On 28 October 2014, Metrodome Group had announced that it had picked up the United Kingdom rights for Slaboshpytskiy's film, with a planned 2015 release date. Giles Edwards, Head of Acquisitions at Metrodome, commented upon the acquisition, "Audacious, uncompromising and formally breathtaking, Miroslav Shlaboshpytskiy's shattering masterpiece takes the chilling saturnalia of the feral crime film and transposes it into an unnerving, singularly unforgettable landscape.", himself concluding, "It heralds the arrival of the most astonishing new filmmaking talent in years."

===Home media===
Drafthouse Films has announced for plans to release The Tribe in select theatres across North America in 2015, as well as additionally on a variety of VOD platforms and digital, DVD, and Blu-ray formats.
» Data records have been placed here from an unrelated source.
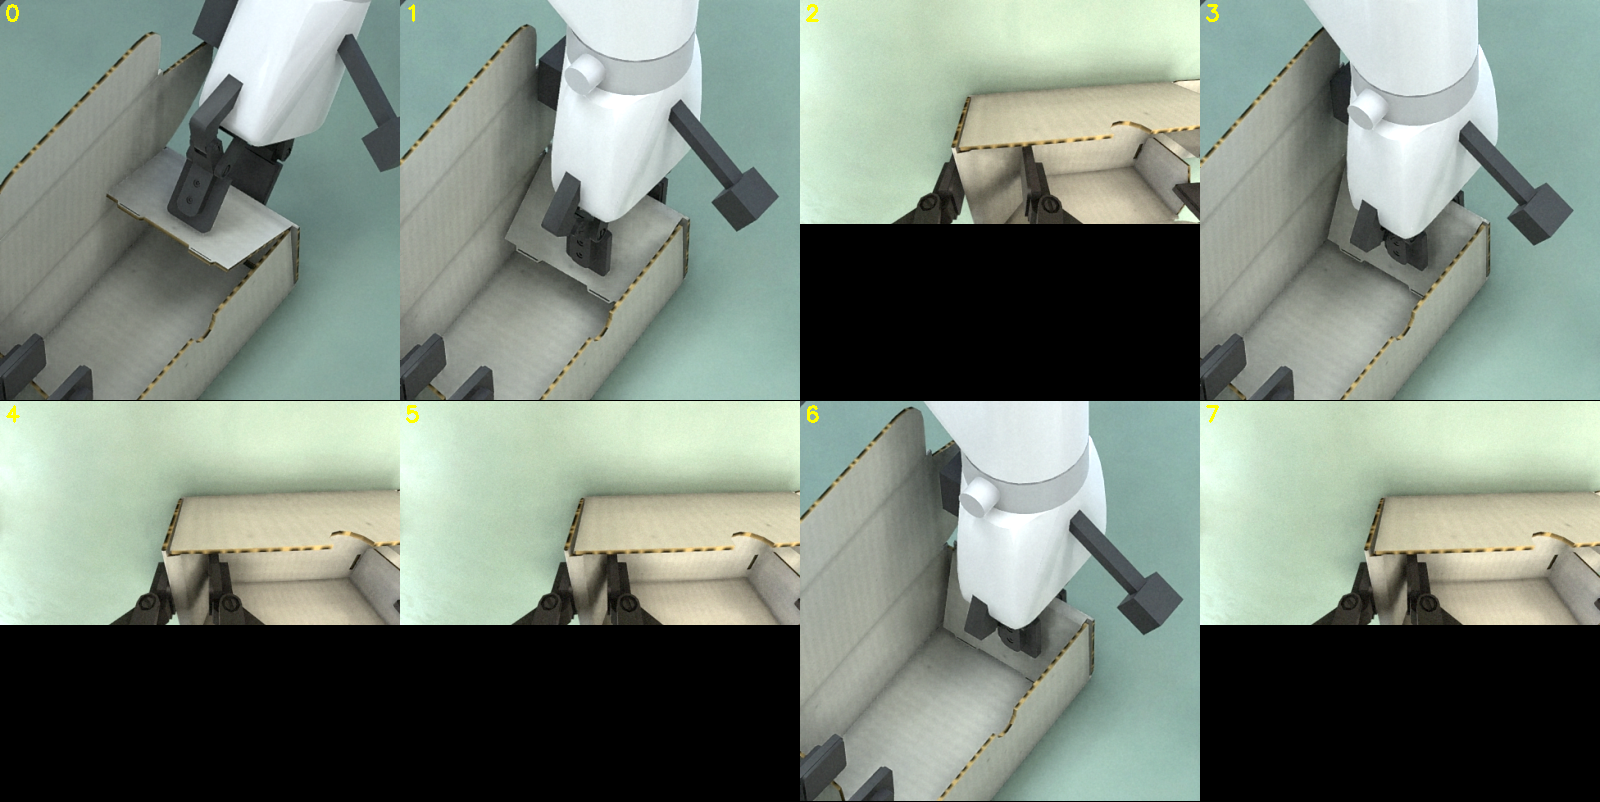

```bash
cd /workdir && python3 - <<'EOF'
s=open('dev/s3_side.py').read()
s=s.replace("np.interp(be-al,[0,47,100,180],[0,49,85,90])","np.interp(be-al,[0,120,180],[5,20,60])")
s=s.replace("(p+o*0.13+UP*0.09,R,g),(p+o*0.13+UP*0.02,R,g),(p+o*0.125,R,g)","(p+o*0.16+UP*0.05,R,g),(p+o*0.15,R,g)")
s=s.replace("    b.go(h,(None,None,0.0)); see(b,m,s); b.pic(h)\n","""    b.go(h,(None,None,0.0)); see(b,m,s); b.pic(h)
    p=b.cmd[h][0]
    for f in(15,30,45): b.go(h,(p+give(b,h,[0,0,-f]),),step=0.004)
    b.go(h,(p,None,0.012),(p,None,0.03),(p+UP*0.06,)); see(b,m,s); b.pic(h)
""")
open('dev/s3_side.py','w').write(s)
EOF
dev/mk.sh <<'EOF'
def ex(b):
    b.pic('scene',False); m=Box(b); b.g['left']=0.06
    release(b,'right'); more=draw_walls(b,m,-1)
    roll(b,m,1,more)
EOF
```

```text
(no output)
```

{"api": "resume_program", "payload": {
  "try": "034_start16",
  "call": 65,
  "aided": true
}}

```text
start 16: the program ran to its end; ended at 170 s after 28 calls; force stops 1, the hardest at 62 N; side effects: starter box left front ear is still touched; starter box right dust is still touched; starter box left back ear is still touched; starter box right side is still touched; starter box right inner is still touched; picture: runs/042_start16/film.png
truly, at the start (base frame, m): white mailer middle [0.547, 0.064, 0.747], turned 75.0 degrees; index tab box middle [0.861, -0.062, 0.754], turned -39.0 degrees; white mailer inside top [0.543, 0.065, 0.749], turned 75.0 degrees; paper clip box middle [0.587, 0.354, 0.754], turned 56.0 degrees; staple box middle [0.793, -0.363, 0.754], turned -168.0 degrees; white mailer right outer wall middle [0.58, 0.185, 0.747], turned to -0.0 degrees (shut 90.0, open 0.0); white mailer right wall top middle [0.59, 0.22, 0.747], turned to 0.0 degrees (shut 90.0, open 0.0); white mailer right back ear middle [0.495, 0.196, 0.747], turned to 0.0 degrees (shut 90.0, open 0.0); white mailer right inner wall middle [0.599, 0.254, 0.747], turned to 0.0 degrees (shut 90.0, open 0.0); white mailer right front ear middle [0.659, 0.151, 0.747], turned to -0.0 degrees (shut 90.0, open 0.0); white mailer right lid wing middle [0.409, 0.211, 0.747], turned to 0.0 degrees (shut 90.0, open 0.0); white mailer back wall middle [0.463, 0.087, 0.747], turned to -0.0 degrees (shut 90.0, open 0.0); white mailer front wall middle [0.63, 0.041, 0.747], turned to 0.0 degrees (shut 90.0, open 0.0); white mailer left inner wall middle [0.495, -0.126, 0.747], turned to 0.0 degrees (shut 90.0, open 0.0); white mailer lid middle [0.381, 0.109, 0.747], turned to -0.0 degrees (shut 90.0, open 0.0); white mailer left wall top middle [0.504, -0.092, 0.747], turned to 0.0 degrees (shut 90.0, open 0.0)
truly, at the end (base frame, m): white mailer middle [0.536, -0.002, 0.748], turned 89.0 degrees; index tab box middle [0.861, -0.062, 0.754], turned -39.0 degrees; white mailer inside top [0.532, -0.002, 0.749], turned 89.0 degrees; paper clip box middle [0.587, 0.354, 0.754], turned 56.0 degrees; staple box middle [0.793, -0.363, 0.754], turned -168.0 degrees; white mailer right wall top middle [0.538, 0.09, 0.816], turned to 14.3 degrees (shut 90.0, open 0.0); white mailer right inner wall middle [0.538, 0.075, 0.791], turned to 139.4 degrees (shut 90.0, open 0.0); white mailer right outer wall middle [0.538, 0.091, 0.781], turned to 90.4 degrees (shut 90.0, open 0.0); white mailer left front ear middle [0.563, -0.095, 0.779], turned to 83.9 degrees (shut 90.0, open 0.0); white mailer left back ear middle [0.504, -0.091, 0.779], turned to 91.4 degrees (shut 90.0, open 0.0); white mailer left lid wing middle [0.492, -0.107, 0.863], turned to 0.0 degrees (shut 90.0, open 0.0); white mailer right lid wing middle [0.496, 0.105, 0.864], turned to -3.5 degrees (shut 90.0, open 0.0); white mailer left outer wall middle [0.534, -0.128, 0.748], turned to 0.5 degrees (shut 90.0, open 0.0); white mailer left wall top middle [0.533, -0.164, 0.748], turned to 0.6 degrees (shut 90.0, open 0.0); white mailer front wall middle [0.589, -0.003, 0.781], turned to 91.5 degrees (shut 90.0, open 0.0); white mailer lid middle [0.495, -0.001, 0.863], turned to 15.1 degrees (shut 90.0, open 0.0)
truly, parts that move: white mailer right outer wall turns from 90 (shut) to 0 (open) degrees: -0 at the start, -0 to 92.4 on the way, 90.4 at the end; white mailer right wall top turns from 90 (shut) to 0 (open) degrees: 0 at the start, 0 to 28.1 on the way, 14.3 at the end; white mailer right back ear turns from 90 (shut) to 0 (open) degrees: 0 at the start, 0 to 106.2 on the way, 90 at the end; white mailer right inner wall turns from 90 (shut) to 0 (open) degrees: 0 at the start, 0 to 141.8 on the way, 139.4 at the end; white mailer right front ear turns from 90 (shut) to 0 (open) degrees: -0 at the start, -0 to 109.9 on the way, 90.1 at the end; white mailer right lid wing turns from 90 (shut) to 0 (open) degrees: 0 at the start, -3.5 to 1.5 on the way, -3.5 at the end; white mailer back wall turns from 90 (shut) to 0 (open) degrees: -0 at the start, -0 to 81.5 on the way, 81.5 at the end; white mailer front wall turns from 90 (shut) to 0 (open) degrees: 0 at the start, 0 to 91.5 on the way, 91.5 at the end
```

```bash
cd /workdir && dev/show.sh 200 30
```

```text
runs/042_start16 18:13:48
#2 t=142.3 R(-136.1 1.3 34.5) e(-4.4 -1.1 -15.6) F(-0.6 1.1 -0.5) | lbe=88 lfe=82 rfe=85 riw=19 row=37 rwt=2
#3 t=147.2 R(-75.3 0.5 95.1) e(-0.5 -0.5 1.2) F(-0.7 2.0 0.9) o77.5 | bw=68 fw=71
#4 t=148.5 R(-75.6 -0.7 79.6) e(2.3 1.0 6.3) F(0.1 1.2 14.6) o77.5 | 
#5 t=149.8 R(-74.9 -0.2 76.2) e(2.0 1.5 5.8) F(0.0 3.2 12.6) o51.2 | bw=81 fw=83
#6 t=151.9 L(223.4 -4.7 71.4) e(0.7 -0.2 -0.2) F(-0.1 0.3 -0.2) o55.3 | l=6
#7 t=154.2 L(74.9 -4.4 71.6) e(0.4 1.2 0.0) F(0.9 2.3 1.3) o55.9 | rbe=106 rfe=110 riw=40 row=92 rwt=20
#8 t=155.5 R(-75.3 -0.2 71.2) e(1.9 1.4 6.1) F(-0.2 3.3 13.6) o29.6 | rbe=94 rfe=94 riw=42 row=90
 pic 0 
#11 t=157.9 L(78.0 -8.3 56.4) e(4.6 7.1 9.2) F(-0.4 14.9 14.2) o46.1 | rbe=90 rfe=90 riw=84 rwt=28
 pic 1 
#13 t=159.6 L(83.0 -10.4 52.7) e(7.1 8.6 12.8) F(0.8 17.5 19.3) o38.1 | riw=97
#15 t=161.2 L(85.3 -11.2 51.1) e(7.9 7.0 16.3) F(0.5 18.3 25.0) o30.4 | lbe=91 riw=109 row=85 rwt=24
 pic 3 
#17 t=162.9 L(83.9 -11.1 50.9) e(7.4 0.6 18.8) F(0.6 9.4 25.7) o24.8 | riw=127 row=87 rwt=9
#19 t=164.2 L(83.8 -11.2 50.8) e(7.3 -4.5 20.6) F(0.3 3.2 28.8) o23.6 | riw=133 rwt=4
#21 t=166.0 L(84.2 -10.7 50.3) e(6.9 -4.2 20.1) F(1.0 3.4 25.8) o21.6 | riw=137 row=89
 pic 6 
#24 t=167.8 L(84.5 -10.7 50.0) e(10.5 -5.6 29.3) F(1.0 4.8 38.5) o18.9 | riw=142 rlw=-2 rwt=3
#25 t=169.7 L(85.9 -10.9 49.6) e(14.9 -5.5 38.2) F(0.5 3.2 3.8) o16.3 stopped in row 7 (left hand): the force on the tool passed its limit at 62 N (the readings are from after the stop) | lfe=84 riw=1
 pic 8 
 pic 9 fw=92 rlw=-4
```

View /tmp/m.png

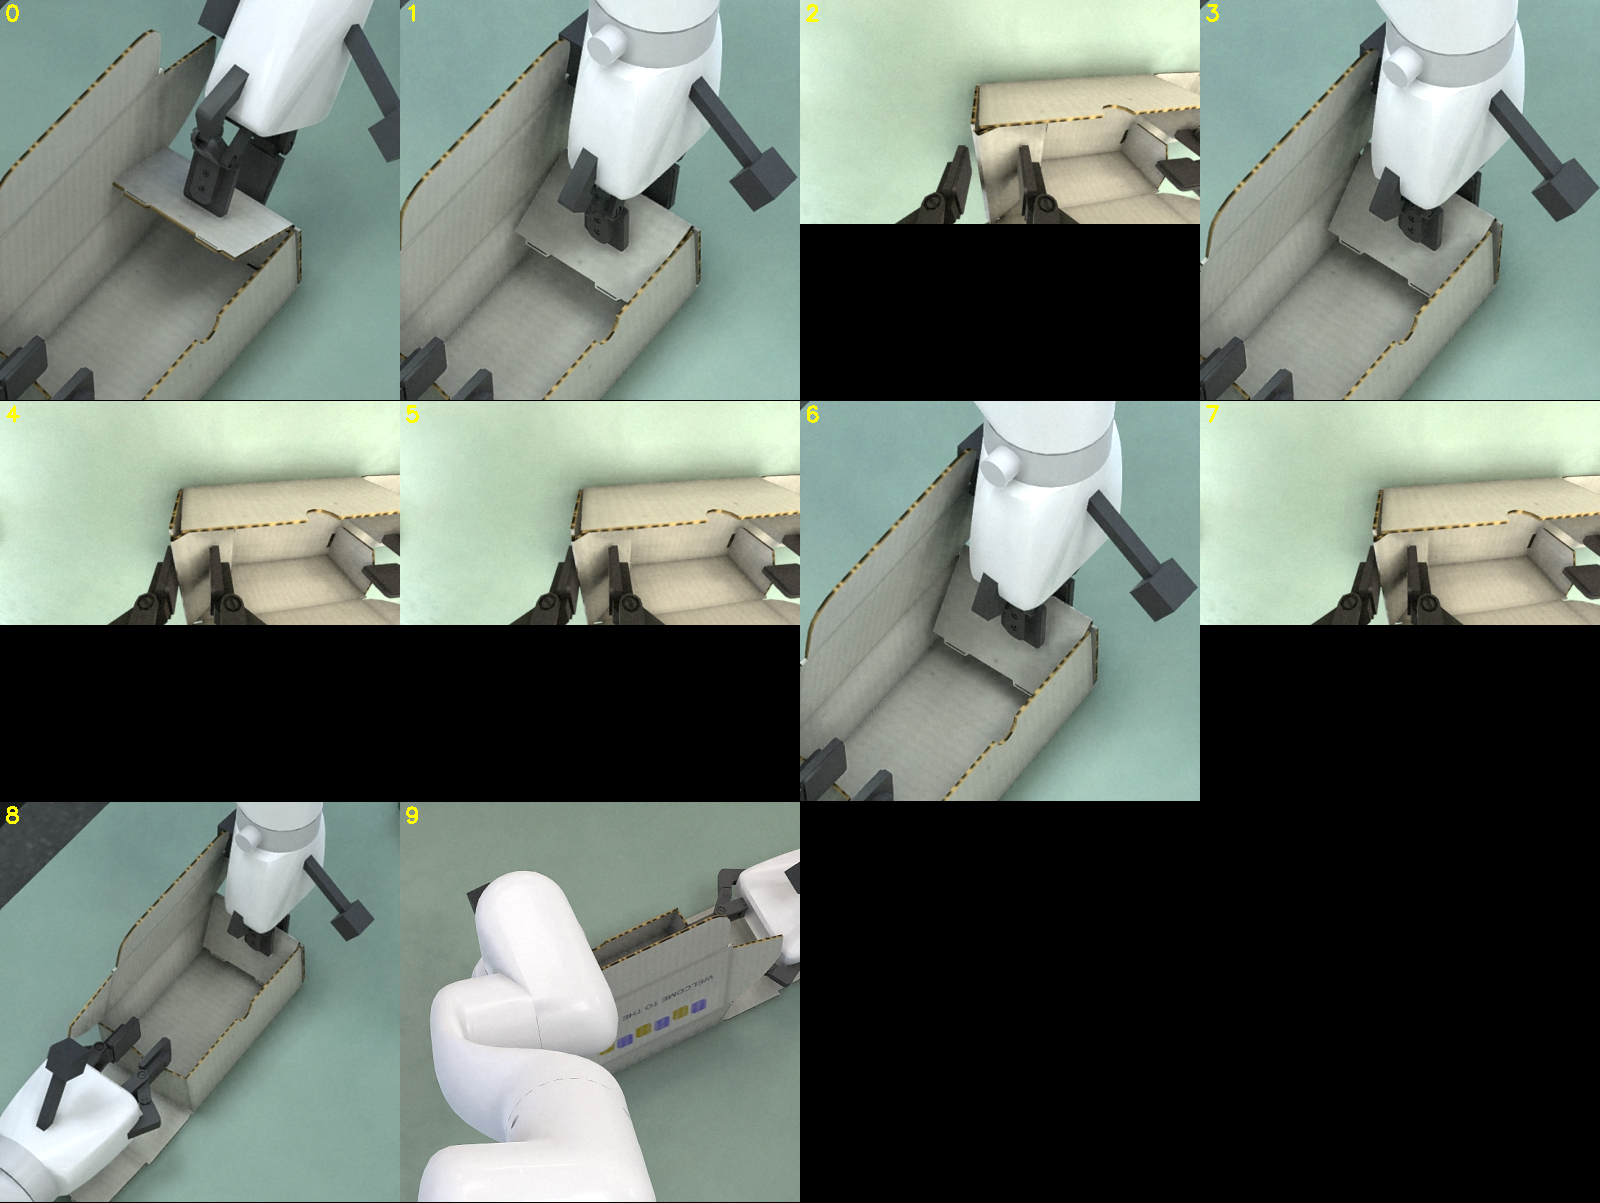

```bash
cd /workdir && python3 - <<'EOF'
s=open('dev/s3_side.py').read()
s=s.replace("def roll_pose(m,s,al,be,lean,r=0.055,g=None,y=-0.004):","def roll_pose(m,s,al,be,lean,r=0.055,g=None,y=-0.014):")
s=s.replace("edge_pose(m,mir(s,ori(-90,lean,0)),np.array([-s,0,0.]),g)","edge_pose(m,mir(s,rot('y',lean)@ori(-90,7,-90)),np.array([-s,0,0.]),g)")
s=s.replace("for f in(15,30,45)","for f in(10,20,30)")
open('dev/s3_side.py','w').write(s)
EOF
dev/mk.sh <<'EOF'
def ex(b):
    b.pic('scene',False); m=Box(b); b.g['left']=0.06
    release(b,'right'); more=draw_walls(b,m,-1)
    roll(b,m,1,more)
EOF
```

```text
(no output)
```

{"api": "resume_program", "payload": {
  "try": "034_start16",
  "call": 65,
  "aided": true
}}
Additionally it was announced that the deal was negotiated by Alpha Violet's Virginie Devesa and Keiko Funato, and Drafthouse Films's James Emanuel Shapiro and Tim League.

===Top ten lists===
The film appeared on several critics' lists of the ten best films of 2014.

| Rank | Critic | Publication | Remarks |
|---|---|---|---|
| 1 | Jonathan Romney | Film Comment | "Poised, brutal, and entirely sui generis, this was one of those rare films in which a director follows a subject to its logical limits making us re-assess our watching and listening habits in the process." |
| 7 | James Quandt | Artforum |  |
| 7 | Drew McWeeny | HitFix | "It is remarkable film craft above and beyond the use of sound, and features one of the year's most apocalyptic endings." |
| 8 | Jonathan Romney | Sight & Sound | "Set in a school for deaf teenagers, it reimagines the language of sight and sound (or the absence of sound) in cinema to startlingly original effect; you watch and listen in a way that's entirely fresh and unfamiliar." |
| 10 | Staff of Cine-Vue | Cine-Vue | "Cinema never ceases to surprise and amaze, and Slaboshpitsky's début is a film that will leave you literally speechless." |

==Reception==
The Tribe received acclaim from critics, audiences and at festivals all over the world. Film review aggregator Rotten Tomatoes reports an 88% rating, based on 132 critics’ reviews with an average score of 7.66/10, and with the consensus "A bleak, haunting drama whose wordless dialogue speaks volumes, The Tribe is a bold, innovative take on silent films for a contemporary audience." Metacritic, another review aggregator, assigned the film a weighted average score of 78 (out of 100) based on 27 reviews from mainstream critics.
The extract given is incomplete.